I just read David Garrow’s piece on Justice Blackmun and his clerks, and I have to tentatively disagree with my co-blogger Jim Lindgren’s characterization of Garrow’s piece as “fair.” My initial reaction is that Garrow’s piece seems rather unfair. The fault may lie in the length requirements of a magazine article; perhaps Garrow has a lot more evidence for his conclusions but couldn’t pack it all in to such a short piece. But based on his Legal Affairs essay alone, I don’t think Garrow has made his case.
Garrow offers three basic reasons why he thinks Justice Blackmun is guilty of “a scandalous abdication of judicial responsibility.” First, law clerks to Justice Blackmun wrote memos to Blackmun that Garrow finds insufficiently deferential in tone.
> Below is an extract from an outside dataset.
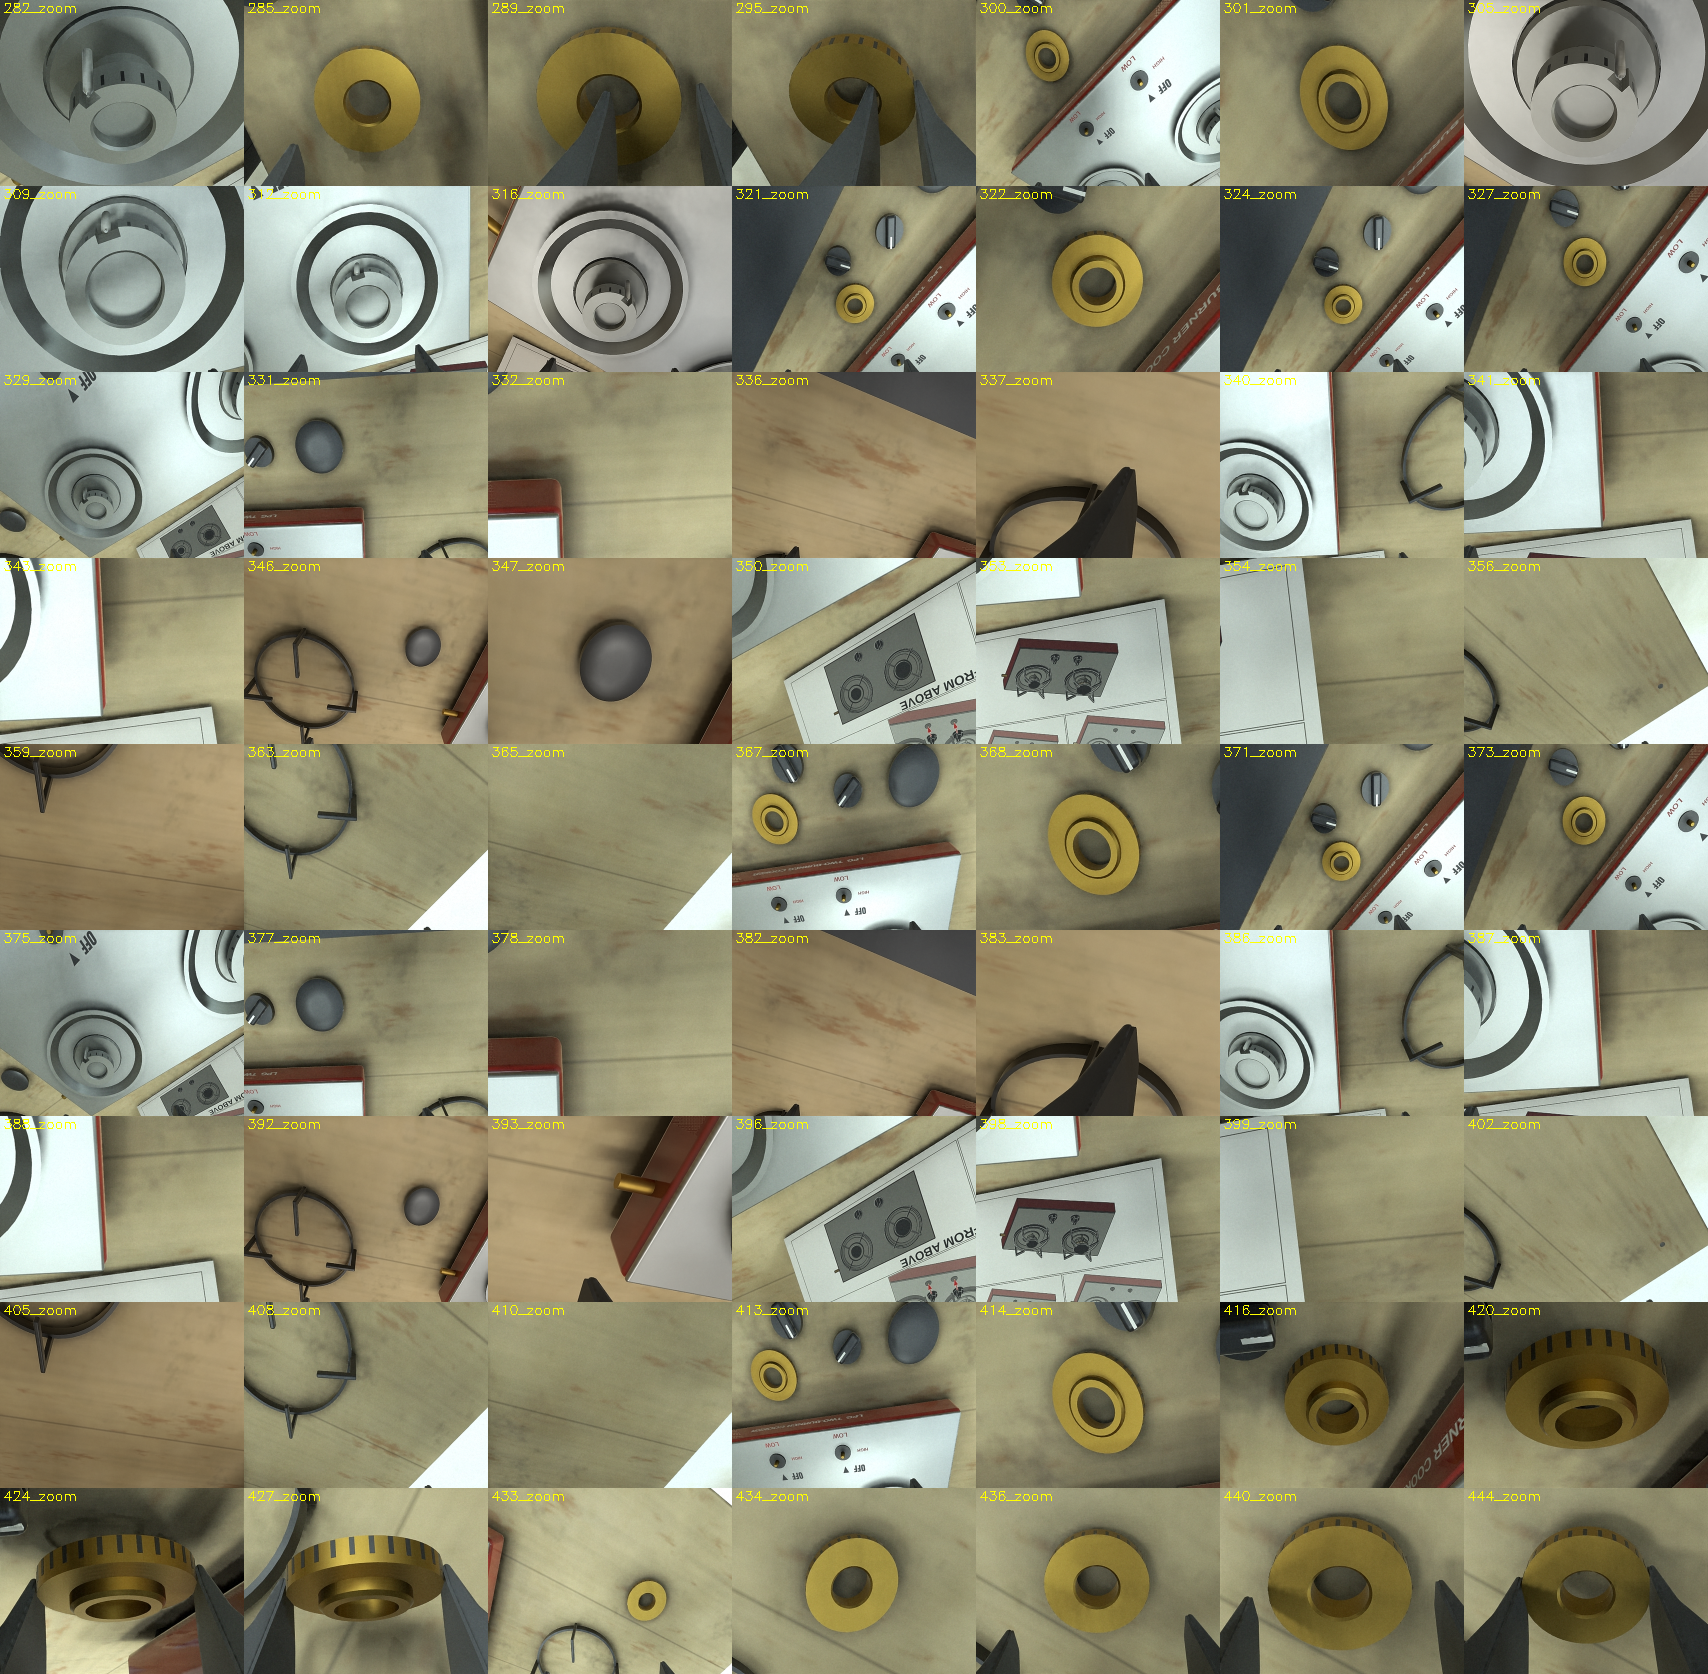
Second, in several key cases, Justice Blackmun adopted the recommendations of his law clerks. Third, Justice Blackmun made statements indicating his lack of understanding of one his most prominent opinions.
I don’t think the evidence quite adds up, though. The tone of a law clerk’s memos seems a weak proxy for whether the Justice is doing his job. Some bosses like their employees to be blunt and assertive; others like them respectful and deferential. I don’t think that preference corrrelates with anything important. Similarly, the fact that Justice Blackmun accepted his clerks’ recommendations in a few key cases doesn’t tell us very much. It would be one thing if a clerk kept changing his or her recommendation, and Justice Blackmun flip-flopped along with the clerk. But my understanding is that Justice Blackmun tended to hire very talented clerks who shared his view of the law; given that, the fact that Blackmun accepted the advice of his clerks in a number of cases isn’t particularly surprising.
The most persuasive evidence Garrow finds that Blackmun had “abdicated” his duties are the rather puzzling comments Blackmun made in 1995 about about his 1986 dissent in Bowers v. Hardwick. Blackmun’s law clerk on Bowers was Pam Karlan, now a very distinguished professor at Stanford Law School. Garrow writes:
In his 1995 oral history, [a series of interviews with former Blackmun clerk Harold Koh], Blackmun recalled that, in Bowers, Karlan “did a lot of very effective writing, and I owe a lot to her and her ability in getting that dissent out. She felt very strongly about it, and I think is correct in her approach to it. I think the dissent is correct.” . . . . Did Blackmun’s position in Roe [v. Wade], Koh asked, lead him to the Bowers dissent? “Never thought about that one, but maybe they go together,” Blackmun responded. . . . In another interview five months later, Koh again asked about Bowers: “Did you see it as an explicit link to Roe v. Wade and the right-to-privacy arguments in Roe v. Wade?” Blackmun answered, “No, I would hesitate to say that I did.”
It’s a troubling anecdote, as you would hope Blackmun would be more engaged and self-aware. But I find it hard to go from this one anecdote to a general conclusion that Blackmun had abdicated his duties. By the time of the interview, Blackmun had retired from the Court, was in his late 80s, and was recalling an opinion written a decade earlier; I’m not so sure it’s fair to construe these comments in as negative a light as Garrow does.
Garrow may be on to something, but I don’t think the evidence in his Legal Affairs piece quite measures up to his rather sweeping claim.
UPDATE: Mark Tushnet and Jack Balkin offer some interesting thoughts.